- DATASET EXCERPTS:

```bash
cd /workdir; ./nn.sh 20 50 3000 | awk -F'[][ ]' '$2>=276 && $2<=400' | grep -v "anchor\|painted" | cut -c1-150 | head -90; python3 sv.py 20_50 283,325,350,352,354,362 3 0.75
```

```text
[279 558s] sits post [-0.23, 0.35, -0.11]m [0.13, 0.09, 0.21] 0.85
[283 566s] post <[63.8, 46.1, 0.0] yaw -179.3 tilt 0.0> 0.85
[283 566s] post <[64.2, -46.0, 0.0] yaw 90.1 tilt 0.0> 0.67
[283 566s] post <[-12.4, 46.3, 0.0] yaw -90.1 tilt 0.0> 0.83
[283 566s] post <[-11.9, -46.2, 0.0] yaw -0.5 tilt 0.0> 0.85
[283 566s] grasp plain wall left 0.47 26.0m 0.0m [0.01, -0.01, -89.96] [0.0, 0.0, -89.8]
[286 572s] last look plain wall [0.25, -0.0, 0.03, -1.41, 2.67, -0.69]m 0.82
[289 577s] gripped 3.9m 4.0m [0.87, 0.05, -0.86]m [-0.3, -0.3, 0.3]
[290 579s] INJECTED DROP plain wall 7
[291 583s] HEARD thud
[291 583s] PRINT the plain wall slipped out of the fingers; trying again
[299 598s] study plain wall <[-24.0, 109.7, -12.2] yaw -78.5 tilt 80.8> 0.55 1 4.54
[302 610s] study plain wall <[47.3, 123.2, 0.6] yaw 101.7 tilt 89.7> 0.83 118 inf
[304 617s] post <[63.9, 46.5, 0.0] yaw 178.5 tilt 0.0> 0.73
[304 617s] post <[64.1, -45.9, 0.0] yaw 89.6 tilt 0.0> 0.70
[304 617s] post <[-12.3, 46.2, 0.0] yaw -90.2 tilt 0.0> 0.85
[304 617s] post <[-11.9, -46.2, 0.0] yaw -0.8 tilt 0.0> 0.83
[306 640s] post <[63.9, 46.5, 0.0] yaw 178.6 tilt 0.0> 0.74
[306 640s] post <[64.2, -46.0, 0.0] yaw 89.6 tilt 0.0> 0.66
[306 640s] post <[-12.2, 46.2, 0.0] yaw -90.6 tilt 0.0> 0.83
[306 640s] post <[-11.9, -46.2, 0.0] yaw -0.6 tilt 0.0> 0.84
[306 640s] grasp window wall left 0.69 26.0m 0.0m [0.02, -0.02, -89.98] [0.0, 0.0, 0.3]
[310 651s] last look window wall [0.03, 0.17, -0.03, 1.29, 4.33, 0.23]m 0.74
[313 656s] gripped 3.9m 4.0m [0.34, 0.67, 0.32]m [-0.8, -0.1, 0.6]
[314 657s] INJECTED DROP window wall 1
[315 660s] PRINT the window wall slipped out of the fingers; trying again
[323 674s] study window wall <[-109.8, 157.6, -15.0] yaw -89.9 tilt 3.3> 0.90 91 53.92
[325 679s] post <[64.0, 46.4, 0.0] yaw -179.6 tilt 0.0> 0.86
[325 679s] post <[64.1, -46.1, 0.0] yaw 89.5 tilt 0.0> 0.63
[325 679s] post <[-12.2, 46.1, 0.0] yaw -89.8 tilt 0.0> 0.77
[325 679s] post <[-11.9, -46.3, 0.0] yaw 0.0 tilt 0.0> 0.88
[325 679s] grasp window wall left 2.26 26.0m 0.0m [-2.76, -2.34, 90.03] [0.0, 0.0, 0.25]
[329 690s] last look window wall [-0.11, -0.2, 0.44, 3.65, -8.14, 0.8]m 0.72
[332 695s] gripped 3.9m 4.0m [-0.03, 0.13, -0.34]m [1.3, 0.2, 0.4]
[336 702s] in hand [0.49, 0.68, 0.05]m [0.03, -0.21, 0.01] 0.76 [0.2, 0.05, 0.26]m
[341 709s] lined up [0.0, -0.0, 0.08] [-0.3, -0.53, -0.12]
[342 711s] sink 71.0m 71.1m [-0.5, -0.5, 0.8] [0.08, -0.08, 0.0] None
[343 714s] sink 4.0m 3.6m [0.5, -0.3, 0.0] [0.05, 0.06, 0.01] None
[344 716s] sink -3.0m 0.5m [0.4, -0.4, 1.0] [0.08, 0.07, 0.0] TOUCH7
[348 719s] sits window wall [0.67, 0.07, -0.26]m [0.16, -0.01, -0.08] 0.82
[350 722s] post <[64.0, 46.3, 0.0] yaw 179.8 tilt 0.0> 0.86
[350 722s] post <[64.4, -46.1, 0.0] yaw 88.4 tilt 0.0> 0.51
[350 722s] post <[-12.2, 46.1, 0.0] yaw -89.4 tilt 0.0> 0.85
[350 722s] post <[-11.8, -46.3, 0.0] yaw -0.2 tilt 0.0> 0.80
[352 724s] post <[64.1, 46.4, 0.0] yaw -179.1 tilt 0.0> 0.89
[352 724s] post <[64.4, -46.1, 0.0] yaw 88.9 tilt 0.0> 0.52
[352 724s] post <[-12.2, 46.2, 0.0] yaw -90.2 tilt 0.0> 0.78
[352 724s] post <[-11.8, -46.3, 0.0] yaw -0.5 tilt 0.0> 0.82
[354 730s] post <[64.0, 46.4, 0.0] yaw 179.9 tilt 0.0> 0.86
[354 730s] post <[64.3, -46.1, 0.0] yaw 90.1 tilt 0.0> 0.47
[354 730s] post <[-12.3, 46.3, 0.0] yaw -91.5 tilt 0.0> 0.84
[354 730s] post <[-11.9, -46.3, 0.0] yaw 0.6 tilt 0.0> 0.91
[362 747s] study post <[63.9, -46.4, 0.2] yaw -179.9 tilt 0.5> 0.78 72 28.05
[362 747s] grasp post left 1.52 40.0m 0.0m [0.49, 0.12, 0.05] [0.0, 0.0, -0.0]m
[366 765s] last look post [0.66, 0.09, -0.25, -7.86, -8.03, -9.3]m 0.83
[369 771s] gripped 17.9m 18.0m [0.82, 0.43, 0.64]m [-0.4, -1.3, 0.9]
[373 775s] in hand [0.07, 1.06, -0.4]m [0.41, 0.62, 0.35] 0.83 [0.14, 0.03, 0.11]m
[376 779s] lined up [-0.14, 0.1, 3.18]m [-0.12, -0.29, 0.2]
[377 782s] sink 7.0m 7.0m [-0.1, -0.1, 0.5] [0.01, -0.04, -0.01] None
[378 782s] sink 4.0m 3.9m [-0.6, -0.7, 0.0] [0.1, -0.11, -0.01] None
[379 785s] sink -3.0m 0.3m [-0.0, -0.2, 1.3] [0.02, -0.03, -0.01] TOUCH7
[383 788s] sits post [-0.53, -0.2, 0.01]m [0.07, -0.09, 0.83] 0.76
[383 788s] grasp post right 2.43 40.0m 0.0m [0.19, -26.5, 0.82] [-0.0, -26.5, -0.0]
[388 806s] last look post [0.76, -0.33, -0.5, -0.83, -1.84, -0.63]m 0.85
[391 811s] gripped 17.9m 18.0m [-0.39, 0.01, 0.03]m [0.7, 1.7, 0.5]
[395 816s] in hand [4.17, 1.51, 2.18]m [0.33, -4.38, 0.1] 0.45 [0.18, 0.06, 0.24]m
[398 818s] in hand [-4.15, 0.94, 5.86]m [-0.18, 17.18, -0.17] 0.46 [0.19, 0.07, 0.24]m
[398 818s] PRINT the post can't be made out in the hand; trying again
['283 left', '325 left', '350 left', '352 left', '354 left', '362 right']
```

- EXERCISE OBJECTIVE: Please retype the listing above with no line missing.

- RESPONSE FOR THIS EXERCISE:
```bash
cd /workdir; ./nn.sh 20 50 3000 | awk -F'[][ ]' '$2>=276 && $2<=400' | grep -v "anchor\|painted" | cut -c1-150 | head -90; python3 sv.py 20_50 283,325,350,352,354,362 3 0.75
```

```text
[279 558s] sits post [-0.23, 0.35, -0.11]m [0.13, 0.09, 0.21] 0.85
[283 566s] post <[63.8, 46.1, 0.0] yaw -179.3 tilt 0.0> 0.85
[283 566s] post <[64.2, -46.0, 0.0] yaw 90.1 tilt 0.0> 0.67
[283 566s] post <[-12.4, 46.3, 0.0] yaw -90.1 tilt 0.0> 0.83
[283 566s] post <[-11.9, -46.2, 0.0] yaw -0.5 tilt 0.0> 0.85
[283 566s] grasp plain wall left 0.47 26.0m 0.0m [0.01, -0.01, -89.96] [0.0, 0.0, -89.8]
[286 572s] last look plain wall [0.25, -0.0, 0.03, -1.41, 2.67, -0.69]m 0.82
[289 577s] gripped 3.9m 4.0m [0.87, 0.05, -0.86]m [-0.3, -0.3, 0.3]
[290 579s] INJECTED DROP plain wall 7
[291 583s] HEARD thud
[291 583s] PRINT the plain wall slipped out of the fingers; trying again
[299 598s] study plain wall <[-24.0, 109.7, -12.2] yaw -78.5 tilt 80.8> 0.55 1 4.54
[302 610s] study plain wall <[47.3, 123.2, 0.6] yaw 101.7 tilt 89.7> 0.83 118 inf
[304 617s] post <[63.9, 46.5, 0.0] yaw 178.5 tilt 0.0> 0.73
[304 617s] post <[64.1, -45.9, 0.0] yaw 89.6 tilt 0.0> 0.70
[304 617s] post <[-12.3, 46.2, 0.0] yaw -90.2 tilt 0.0> 0.85
[304 617s] post <[-11.9, -46.2, 0.0] yaw -0.8 tilt 0.0> 0.83
[306 640s] post <[63.9, 46.5, 0.0] yaw 178.6 tilt 0.0> 0.74
[306 640s] post <[64.2, -46.0, 0.0] yaw 89.6 tilt 0.0> 0.66
[306 640s] post <[-12.2, 46.2, 0.0] yaw -90.6 tilt 0.0> 0.83
[306 640s] post <[-11.9, -46.2, 0.0] yaw -0.6 tilt 0.0> 0.84
[306 640s] grasp window wall left 0.69 26.0m 0.0m [0.02, -0.02, -89.98] [0.0, 0.0, 0.3]
[310 651s] last look window wall [0.03, 0.17, -0.03, 1.29, 4.33, 0.23]m 0.74
[313 656s] gripped 3.9m 4.0m [0.34, 0.67, 0.32]m [-0.8, -0.1, 0.6]
[314 657s] INJECTED DROP window wall 1
[315 660s] PRINT the window wall slipped out of the fingers; trying again
[323 674s] study window wall <[-109.8, 157.6, -15.0] yaw -89.9 tilt 3.3> 0.90 91 53.92
[325 679s] post <[64.0, 46.4, 0.0] yaw -179.6 tilt 0.0> 0.86
[325 679s] post <[64.1, -46.1, 0.0] yaw 89.5 tilt 0.0> 0.63
[325 679s] post <[-12.2, 46.1, 0.0] yaw -89.8 tilt 0.0> 0.77
[325 679s] post <[-11.9, -46.3, 0.0] yaw 0.0 tilt 0.0> 0.88
[325 679s] grasp window wall left 2.26 26.0m 0.0m [-2.76, -2.34, 90.03] [0.0, 0.0, 0.25]
[329 690s] last look window wall [-0.11, -0.2, 0.44, 3.65, -8.14, 0.8]m 0.72
[332 695s] gripped 3.9m 4.0m [-0.03, 0.13, -0.34]m [1.3, 0.2, 0.4]
[336 702s] in hand [0.49, 0.68, 0.05]m [0.03, -0.21, 0.01] 0.76 [0.2, 0.05, 0.26]m
[341 709s] lined up [0.0, -0.0, 0.08] [-0.3, -0.53, -0.12]
[342 711s] sink 71.0m 71.1m [-0.5, -0.5, 0.8] [0.08, -0.08, 0.0] None
[343 714s] sink 4.0m 3.6m [0.5, -0.3, 0.0] [0.05, 0.06, 0.01] None
[344 716s] sink -3.0m 0.5m [0.4, -0.4, 1.0] [0.08, 0.07, 0.0] TOUCH7
[348 719s] sits window wall [0.67, 0.07, -0.26]m [0.16, -0.01, -0.08] 0.82
[350 722s] post <[64.0, 46.3, 0.0] yaw 179.8 tilt 0.0> 0.86
[350 722s] post <[64.4, -46.1, 0.0] yaw 88.4 tilt 0.0> 0.51
[350 722s] post <[-12.2, 46.1, 0.0] yaw -89.4 tilt 0.0> 0.85
[350 722s] post <[-11.8, -46.3, 0.0] yaw -0.2 tilt 0.0> 0.80
[352 724s] post <[64.1, 46.4, 0.0] yaw -179.1 tilt 0.0> 0.89
[352 724s] post <[64.4, -46.1, 0.0] yaw 88.9 tilt 0.0> 0.52
[352 724s] post <[-12.2, 46.2, 0.0] yaw -90.2 tilt 0.0> 0.78
[352 724s] post <[-11.8, -46.3, 0.0] yaw -0.5 tilt 0.0> 0.82
[354 730s] post <[64.0, 46.4, 0.0] yaw 179.9 tilt 0.0> 0.86
[354 730s] post <[64.3, -46.1, 0.0] yaw 90.1 tilt 0.0> 0.47
[354 730s] post <[-12.3, 46.3, 0.0] yaw -91.5 tilt 0.0> 0.84
[354 730s] post <[-11.9, -46.3, 0.0] yaw 0.6 tilt 0.0> 0.91
[362 747s] study post <[63.9, -46.4, 0.2] yaw -179.9 tilt 0.5> 0.78 72 28.05
[362 747s] grasp post left 1.52 40.0m 0.0m [0.49, 0.12, 0.05] [0.0, 0.0, -0.0]m
[366 765s] last look post [0.66, 0.09, -0.25, -7.86, -8.03, -9.3]m 0.83
[369 771s] gripped 17.9m 18.0m [0.82, 0.43, 0.64]m [-0.4, -1.3, 0.9]
[373 775s] in hand [0.07, 1.06, -0.4]m [0.41, 0.62, 0.35] 0.83 [0.14, 0.03, 0.11]m
[376 779s] lined up [-0.14, 0.1, 3.18]m [-0.12, -0.29, 0.2]
[377 782s] sink 7.0m 7.0m [-0.1, -0.1, 0.5] [0.01, -0.04, -0.01] None
[378 782s] sink 4.0m 3.9m [-0.6, -0.7, 0.0] [0.1, -0.11, -0.01] None
[379 785s] sink -3.0m 0.3m [-0.0, -0.2, 1.3] [0.02, -0.03, -0.01] TOUCH7
[383 788s] sits post [-0.53, -0.2, 0.01]m [0.07, -0.09, 0.83] 0.76
[383 788s] grasp post right 2.43 40.0m 0.0m [0.19, -26.5, 0.82] [-0.0, -26.5, -0.0]
[388 806s] last look post [0.76, -0.33, -0.5, -0.83, -1.84, -0.63]m 0.85
[391 811s] gripped 17.9m 18.0m [-0.39, 0.01, 0.03]m [0.7, 1.7, 0.5]
[395 816s] in hand [4.17, 1.51, 2.18]m [0.33, -4.38, 0.1] 0.45 [0.18, 0.06, 0.24]m
[398 818s] in hand [-4.15, 0.94, 5.86]m [-0.18, 17.18, -0.17] 0.46 [0.19, 0.07, 0.24]m
[398 818s] PRINT the post can't be made out in the hand; trying again
['283 left', '325 left', '350 left', '352 left', '354 left', '362 right']
```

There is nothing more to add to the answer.